#004 The Old Sock Cap
Hard days come to fathers and sons, but so do good days, however they may come.
Mid-December 2013 I was sitting in my back yard by the firepit with our dog Sam. I was very dispirited over how things were going between my thirteen year old son and myself. I wrote a story called The Sock Cap that was inspired by a photo in our hallway:
There is an old picture hanging in the hallway of his home. Every time he walks by it, he thinks of the good times he shared with his son and wife on the day his wife had taken it ten years earlier. In it he sees a much younger version of himself lying in a pile of leaves with his young son.
Tonight, he pauses in the hallway for an extra-long time to stare at the old picture. His mind begins to relive that cold autumn day that was so full of playfulness and laughter. The big grey sock cap in the picture catches his attention. The cap had served him well over the years but in the photo the son was wearing it. He would always place it on his son’s head on the coldest days.
The father is thinking of his son tonight. It is the holiday season, and the fourteen year old son doesn’t speak to him much. They are beginning to have the usual problems that many fathers and sons experience throughout this phase of life. The father misses the simpler times such as the day forever frozen in time in the picture hanging on the hallway wall. The father is troubled.
The fathers’ thoughts flash forward in time several years from the day the picture was taken. He is thinking of a spring hiking trip where an older version of himself and the now twelve year old son disappeared together into the wilderness on a four day journey.
In the wilderness the son is wearing the same old sock cap that he donned in the picture. He began to get hot while climbing one of the mountains, so he took it off. The father took the sock cap and strapped it to the outside of his son’s backpack for easy access later. When they arrived at the shelter where they were going to stay for the night the son reached for the sock cap but quickly realized that it was gone.
The son looked at the father with a mixture of fear and sadness in his eyes. He knew that the sock cap had been worn though many good memories between himself and his father. They had memories of sledding in the snow, raking leaves, watching Christmas parades, even hiking the trail and of climbing the very mountain they now stood upon. The son knew that the father had always made sure that he would be warm and protected. The sock cap was a long-time symbol of that and now it was gone.
The father reassured the son that he shouldn’t be concerned with the sentimental value of the sock cap, though they were both sad that it was gone. The father reached into his own pack and pulled out another sock cap for the son to use.
Another hiker happened by that evening and the son asked if he had seen the sock cap on the trail. The hiker said that he had picked it up a few miles back, but not knowing who it belonged to, had placed it in the first shelter that he came to.

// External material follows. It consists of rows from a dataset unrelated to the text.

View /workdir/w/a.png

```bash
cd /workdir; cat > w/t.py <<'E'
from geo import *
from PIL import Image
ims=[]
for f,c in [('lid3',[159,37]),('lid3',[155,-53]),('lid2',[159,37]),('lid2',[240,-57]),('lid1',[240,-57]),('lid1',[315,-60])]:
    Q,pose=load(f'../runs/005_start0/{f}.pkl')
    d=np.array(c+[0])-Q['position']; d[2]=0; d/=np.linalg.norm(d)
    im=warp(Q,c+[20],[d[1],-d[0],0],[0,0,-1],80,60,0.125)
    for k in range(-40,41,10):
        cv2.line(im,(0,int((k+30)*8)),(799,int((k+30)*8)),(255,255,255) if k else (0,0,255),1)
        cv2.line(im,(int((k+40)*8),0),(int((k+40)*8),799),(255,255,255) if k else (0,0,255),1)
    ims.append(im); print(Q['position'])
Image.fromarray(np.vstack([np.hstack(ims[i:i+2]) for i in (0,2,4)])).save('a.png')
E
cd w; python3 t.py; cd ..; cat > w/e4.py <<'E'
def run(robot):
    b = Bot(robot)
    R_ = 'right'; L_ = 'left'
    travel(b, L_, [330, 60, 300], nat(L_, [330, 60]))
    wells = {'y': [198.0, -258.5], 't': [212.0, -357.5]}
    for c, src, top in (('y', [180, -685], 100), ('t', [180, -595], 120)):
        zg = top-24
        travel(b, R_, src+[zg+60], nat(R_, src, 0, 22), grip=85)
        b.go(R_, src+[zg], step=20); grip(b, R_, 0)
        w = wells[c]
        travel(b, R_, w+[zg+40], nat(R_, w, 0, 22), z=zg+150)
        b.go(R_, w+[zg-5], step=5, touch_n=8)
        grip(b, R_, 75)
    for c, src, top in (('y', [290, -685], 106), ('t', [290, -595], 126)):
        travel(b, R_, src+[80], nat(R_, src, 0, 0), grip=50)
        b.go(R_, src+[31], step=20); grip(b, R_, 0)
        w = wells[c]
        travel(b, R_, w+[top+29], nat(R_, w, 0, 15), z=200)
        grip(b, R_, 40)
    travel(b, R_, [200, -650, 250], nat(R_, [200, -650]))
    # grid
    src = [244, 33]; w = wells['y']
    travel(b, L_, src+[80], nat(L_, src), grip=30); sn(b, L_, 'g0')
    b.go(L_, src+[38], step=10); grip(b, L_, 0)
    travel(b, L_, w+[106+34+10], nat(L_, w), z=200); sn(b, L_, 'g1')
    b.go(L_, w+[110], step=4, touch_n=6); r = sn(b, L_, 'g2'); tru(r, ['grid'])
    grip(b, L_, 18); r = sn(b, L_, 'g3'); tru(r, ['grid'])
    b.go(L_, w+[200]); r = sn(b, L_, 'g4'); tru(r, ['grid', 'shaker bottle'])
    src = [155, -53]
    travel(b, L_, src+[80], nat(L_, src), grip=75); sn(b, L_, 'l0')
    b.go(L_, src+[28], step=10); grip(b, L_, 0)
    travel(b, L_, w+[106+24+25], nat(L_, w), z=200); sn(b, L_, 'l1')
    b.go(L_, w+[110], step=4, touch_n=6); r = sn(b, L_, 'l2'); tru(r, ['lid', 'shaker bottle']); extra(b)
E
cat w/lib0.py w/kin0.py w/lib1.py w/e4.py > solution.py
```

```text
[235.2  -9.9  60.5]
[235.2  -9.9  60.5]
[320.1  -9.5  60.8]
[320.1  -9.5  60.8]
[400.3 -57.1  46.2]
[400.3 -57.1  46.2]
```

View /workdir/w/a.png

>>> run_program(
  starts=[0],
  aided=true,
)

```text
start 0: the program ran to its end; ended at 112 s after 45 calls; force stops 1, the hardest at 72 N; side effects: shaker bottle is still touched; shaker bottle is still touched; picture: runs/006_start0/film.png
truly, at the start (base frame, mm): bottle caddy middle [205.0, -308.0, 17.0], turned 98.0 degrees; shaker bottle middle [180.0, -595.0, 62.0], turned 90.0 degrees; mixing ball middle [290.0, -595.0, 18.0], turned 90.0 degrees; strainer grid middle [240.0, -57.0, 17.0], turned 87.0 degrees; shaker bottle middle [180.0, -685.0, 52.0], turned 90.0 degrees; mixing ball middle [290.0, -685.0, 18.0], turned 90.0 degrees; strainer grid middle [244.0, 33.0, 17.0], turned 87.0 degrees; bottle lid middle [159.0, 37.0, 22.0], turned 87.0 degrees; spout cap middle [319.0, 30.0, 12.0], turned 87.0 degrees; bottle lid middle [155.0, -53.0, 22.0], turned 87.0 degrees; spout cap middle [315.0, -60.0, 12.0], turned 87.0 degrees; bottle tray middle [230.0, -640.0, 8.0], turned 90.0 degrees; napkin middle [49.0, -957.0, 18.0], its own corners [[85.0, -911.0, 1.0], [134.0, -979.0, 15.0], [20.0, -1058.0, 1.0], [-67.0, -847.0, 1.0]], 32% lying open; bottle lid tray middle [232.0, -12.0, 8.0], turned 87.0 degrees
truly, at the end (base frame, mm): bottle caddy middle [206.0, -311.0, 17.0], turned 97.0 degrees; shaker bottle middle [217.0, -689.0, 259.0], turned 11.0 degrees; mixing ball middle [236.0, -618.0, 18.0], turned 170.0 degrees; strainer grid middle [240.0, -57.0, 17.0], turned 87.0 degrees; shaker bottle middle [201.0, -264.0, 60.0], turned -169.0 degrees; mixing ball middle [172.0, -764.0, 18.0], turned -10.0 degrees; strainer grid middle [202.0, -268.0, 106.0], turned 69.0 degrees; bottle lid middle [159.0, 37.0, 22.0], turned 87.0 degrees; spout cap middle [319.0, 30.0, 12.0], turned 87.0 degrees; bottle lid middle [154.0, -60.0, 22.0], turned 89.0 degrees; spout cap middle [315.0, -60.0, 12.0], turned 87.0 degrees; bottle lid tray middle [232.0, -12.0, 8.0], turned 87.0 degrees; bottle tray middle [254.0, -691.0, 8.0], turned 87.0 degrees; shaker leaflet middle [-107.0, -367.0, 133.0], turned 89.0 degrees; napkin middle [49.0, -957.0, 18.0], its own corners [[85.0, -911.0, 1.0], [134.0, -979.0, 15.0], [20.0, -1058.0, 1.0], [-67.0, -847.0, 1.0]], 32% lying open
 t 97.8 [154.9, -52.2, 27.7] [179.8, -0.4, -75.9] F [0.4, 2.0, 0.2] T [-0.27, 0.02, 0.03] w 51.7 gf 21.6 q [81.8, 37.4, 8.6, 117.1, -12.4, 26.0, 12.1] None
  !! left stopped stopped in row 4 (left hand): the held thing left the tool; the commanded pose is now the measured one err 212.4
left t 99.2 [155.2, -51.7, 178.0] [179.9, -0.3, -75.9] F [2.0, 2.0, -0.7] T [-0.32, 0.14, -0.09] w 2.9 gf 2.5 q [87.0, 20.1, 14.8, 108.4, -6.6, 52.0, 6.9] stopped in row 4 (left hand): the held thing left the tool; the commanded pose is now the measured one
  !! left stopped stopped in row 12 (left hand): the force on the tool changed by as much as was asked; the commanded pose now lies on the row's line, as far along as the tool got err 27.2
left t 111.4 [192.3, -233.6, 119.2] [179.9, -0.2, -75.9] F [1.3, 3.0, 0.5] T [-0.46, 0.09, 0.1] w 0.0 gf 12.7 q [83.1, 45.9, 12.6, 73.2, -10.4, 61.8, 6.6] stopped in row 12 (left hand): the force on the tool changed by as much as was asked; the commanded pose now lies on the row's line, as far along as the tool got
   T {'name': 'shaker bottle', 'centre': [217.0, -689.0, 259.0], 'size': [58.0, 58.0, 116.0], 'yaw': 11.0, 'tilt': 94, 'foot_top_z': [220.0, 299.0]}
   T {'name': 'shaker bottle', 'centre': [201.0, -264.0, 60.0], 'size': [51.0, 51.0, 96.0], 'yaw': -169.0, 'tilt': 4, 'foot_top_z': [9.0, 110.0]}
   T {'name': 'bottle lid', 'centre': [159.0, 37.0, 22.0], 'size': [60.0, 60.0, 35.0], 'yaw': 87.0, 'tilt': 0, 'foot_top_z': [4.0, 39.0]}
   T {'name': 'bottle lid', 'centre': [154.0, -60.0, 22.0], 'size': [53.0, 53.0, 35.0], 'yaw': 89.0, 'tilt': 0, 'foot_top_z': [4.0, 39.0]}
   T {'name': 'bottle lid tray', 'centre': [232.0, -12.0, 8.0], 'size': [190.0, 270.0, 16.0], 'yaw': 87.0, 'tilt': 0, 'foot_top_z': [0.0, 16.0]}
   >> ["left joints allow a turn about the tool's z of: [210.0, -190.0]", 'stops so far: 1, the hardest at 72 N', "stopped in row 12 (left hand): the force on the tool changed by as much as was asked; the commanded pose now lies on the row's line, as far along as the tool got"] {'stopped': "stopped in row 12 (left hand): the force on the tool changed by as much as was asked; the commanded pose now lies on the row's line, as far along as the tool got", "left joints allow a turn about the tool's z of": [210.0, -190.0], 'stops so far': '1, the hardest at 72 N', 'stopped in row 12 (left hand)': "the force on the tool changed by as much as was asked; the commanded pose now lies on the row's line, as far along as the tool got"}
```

Later that evening while laying around in the shelter the son had reached the conclusion that if they were destined to part with that sock cap that this trail is the best place to do so. You see, they were on the Appalachian Trail and the son was learning that events on this trail, like life itself, have a way of working themselves out for the good of those who wanted to experience it wholeheartedly; The trail gives, and the trail takes away. The son concluded that maybe the trail will give the sock cap to someone who will need it more than he did. The father agreed.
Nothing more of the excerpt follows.